Mr Hollobone says 'swathes' of British countryside will have to be built over to accommodate new arrivals from Bulgaria and Romania.
06 December 2012
Tory MP slams Government over UK immigration ambiguity
Conservative MP for Kettering Philip Hollobone has labelled the Government a 'disgrace' for its inability to accurately predict UK immigration rates in the next few years when Bulgaria and Romania join the EU next year.
Anti-immigration advocates fear the two Balkan nations' accession to the European Union - and therefore their citizens' access to the Freedom of Movement - will trigger an influx of immigrants similar to that seen in 2004.
In 2004, Poland, the Czech Republic, Latvia and Lithuania acceded to the EU and led to record rates of UK immigration; critics have blamed the previous-Labour government for failing to put in place sufficient controls.
Labour predicted at the time that approximately 12,000 migrants a year would move to the UK but figures eventually exceeded 250,000 until the current, Conservative-led coalition Government's more stringent measures began to take effect.
However, Mr Hollobone has complained about the lack of accurate estimates relating to Bulgaria and Romania's accession to the EU and fears the same mistake could be made twice.
"If we apply that same rate [given to Poland, the Czech Republic, Latvia and Lithuania] to the entry of Romania, with 21 million people, and Bulgaria, with 7 million, the 155,000 presently resident in the UK would climb to some 425,000," Mr Hollobone told the Commons.
The Kettering MP, who is known for his strict conservative principles, fears this will have grave consequences for Britain.
"What we are going to see is swathes of our countryside built over to accommodate the millions of new arrivals from the European Union, over which we seemingly have little control.

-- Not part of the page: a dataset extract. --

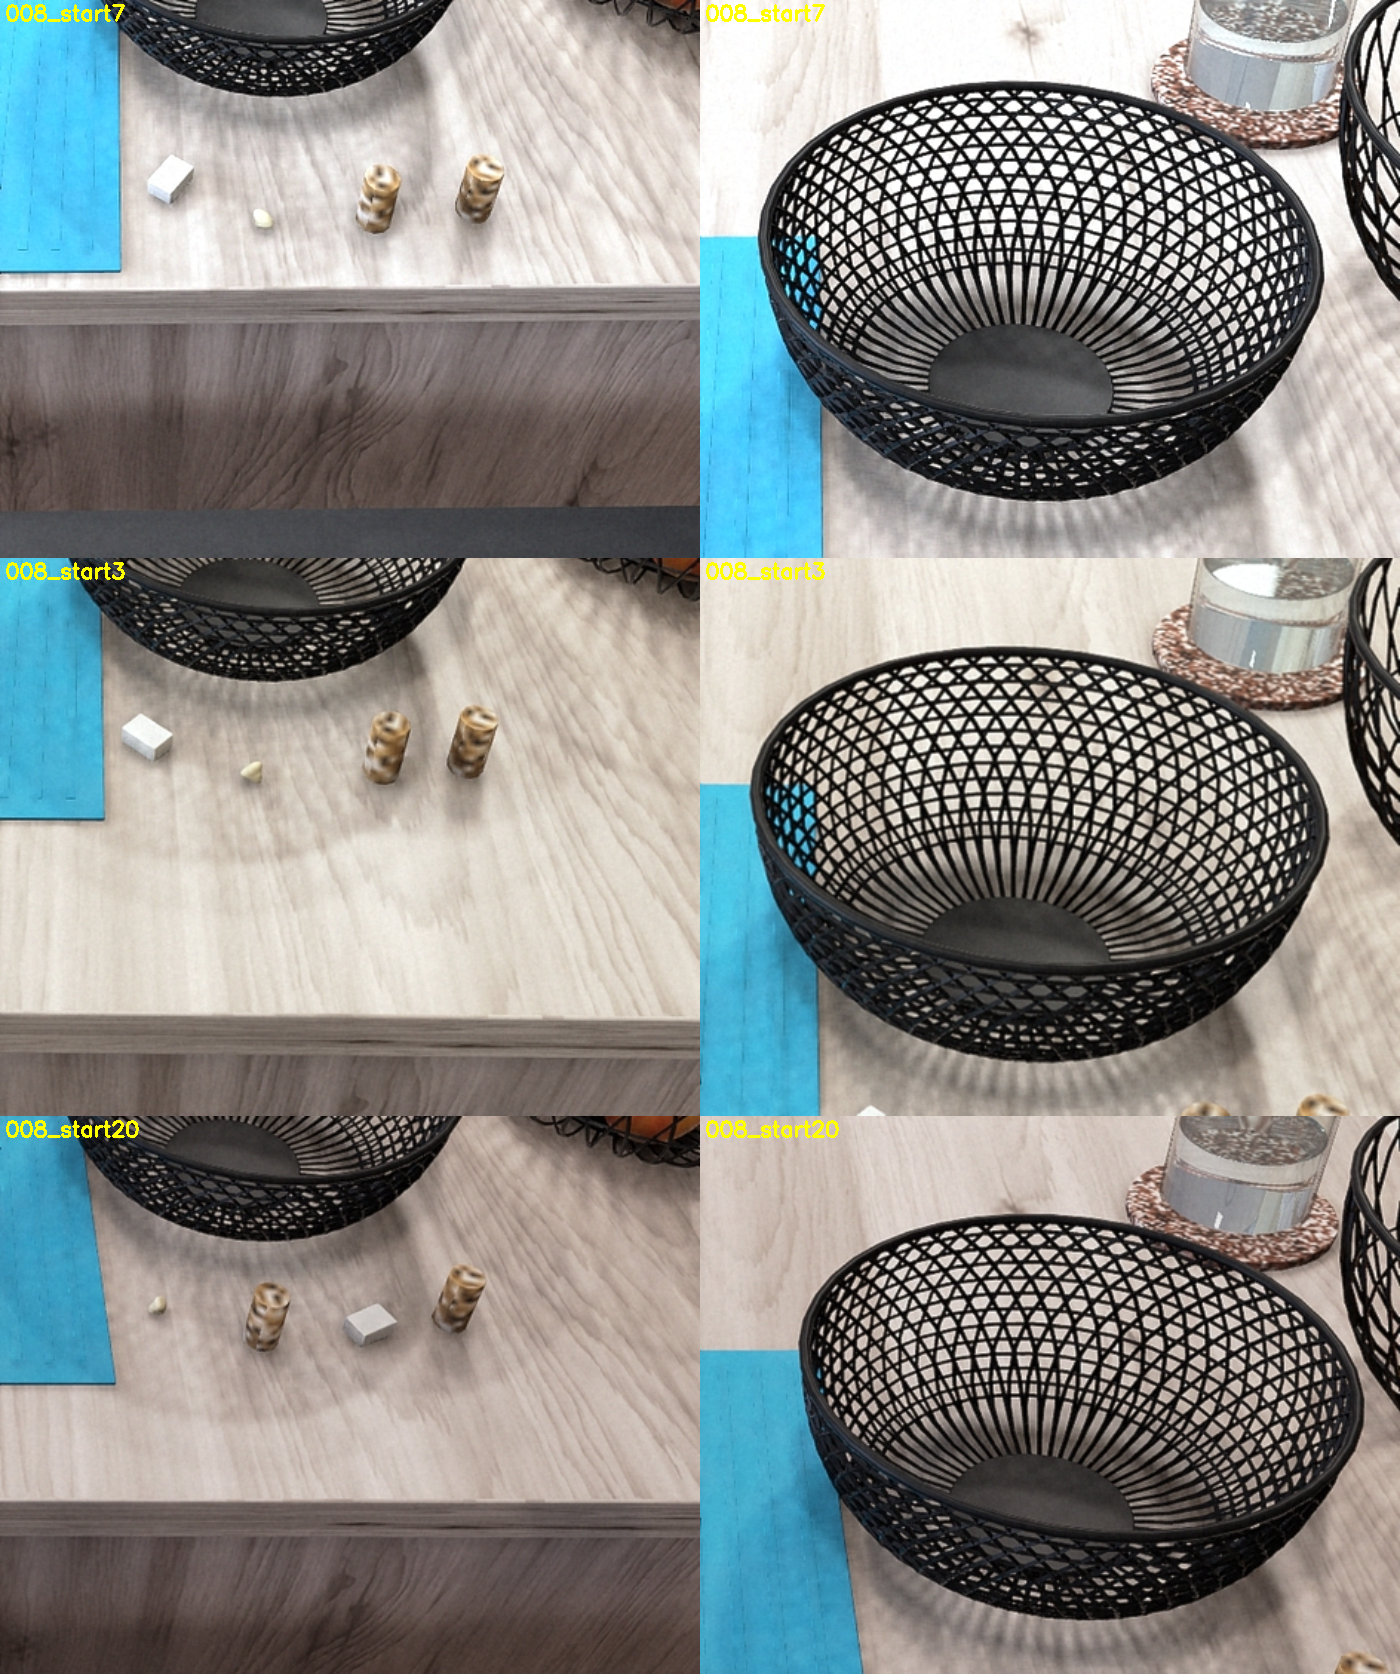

"It's a disgrace the Government won't estimate the number of immigrant it expects from Bulgaria and Romania.
"It's bad enough to open out borders to all and sundry, but it adds insult to injury to then not even give the British people an estimate of how many incomers we can expect."
Immigration Minister Mark Harper defended the Government's reluctance to release estimates, claiming they were incredibly dependent on a number of different factors.